I cannot tell you how much having automated insulin delivery sweeps up a lot of it. Forgotten boluses get sorted by Loop. Sure, it may take a little extra time and mean a bit of extra time above my upper range limit, but if I don’t engage, Loop will bring me back in range soon enough.
The low-grade nausea I’ve been living with for the last month means that eating is sometimes difficult, but I don’t even need to think about what that means for glucose levels, because Loop mostly does it for me.
And sleep! Sleep the gift that Loop keeps giving has been interrupted, not by diabetes, but by waking stressed. Or, as has happened twice in the last week, with a splitting headache, so painful that the throbbing has woken me from a deep sleep. Pre-Loop, sleep disturbances would wreak havoc with my glucose levels (often because most of the time those disturbances were because of my glucose levels). But now, as I see the upward spike start because I’ve been woken in the middle of the night and glucose is being dumped because apparently, I’m now up and awake, Loop kicks in with an ‘I don’t think so’, and that spike is shut down quickly.
But the nausea is debilitating physically. And being woken in the middle of the night is exhausting. And the stress is leaving me feel a little hopeless all around, to be honest. Teary, emotional, tired. And burnt out.
Many years ago, after a couple of periods of intense burnout, I did a smart thing and found a psychologist to help me. Together, we learnt to identify the triggers that precipitated burnout. This has truly become one of the most powerful tools in my diabetes emotional wellbeing arsenal, because learning when I am heading down the slippery slope of burnout, and realising it’s coming, has meant that I’ve been able to address it before I get so deep into that dark space, it becomes challenging to come back from.
So, right now, I know this is happening. I can feel the stress and the physical manifestation of it, and I can see how it is influencing my diabetes. Today, I spoke with my psychologist – in a way waving a white flag of surrender knowing that I need someone else to come in and help me through this, because I can’t do it myself.
The win is that I’ve seen it and I’ve recognised it. The win is I’m seeking help. The win is that I’ve caught it before I’m plunging to dark depths (I hope).
It’s not a win that I’m feeling this way. It’s not a win that this level of stress has started to affect so much, including my diabetes.
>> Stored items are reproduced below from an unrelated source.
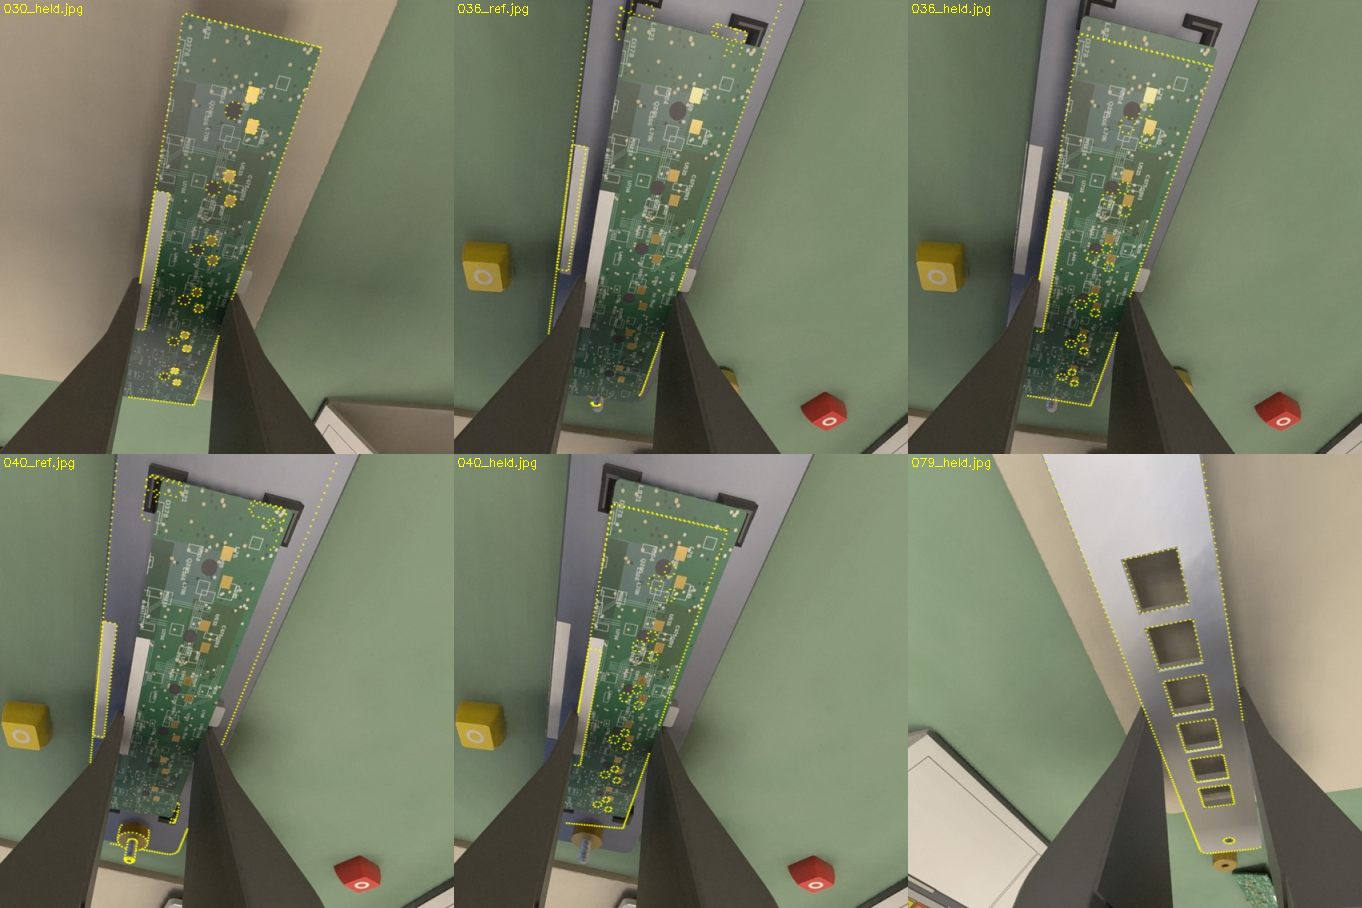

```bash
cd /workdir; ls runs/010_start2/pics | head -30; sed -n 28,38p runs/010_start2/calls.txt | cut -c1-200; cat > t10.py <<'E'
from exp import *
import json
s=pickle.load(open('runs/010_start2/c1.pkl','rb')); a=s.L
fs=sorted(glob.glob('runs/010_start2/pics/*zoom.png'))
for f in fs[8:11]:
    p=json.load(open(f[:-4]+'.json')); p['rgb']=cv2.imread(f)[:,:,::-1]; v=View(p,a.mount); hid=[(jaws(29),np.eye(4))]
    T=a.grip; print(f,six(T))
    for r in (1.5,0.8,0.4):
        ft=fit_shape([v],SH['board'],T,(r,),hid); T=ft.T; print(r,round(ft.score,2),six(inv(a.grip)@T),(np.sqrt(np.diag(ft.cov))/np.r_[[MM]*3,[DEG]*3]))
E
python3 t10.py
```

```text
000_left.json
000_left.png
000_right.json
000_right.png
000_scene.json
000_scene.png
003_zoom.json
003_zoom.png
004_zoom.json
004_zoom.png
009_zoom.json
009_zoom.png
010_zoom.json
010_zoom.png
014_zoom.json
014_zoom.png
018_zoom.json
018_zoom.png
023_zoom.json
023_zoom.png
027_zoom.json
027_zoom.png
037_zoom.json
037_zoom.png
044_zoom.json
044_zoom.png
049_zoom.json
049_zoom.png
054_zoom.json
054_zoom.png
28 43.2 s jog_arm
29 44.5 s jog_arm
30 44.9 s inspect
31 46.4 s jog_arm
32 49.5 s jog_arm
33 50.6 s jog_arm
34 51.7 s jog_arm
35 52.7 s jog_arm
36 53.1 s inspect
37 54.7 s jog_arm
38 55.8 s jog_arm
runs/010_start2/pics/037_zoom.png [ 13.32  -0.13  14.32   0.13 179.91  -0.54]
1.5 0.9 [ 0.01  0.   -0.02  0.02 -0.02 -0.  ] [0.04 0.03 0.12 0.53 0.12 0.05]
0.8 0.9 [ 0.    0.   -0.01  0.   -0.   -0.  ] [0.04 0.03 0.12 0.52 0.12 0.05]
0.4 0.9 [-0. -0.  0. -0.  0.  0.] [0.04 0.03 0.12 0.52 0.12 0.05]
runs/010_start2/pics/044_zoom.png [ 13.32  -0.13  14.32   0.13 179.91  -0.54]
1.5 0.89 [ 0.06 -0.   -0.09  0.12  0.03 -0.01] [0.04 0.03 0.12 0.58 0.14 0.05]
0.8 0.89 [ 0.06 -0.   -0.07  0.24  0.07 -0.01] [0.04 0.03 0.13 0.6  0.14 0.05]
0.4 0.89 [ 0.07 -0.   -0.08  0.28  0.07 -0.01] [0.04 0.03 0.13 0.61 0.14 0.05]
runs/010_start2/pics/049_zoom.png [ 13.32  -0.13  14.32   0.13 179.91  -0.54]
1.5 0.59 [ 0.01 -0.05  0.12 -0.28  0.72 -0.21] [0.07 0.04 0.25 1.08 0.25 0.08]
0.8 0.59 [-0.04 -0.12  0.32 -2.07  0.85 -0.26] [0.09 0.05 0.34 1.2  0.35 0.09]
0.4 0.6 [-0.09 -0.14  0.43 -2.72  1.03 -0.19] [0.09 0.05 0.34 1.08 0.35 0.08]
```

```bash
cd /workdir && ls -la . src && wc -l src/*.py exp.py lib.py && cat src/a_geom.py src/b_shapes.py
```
It’s definitely not a win that I’ve reached the point where I’m staring down the path to diabetes burnout despite the reason being un-diabetes-related stress.
But that’s how it goes. Diabetes becomes part of it. Of course it does. Because diabetes is always part of it. Always part of everything. Always hand in hand with whatever else is going on. Stress and diabetes leading to burnout. One of the few equations in diabetes that I can count on.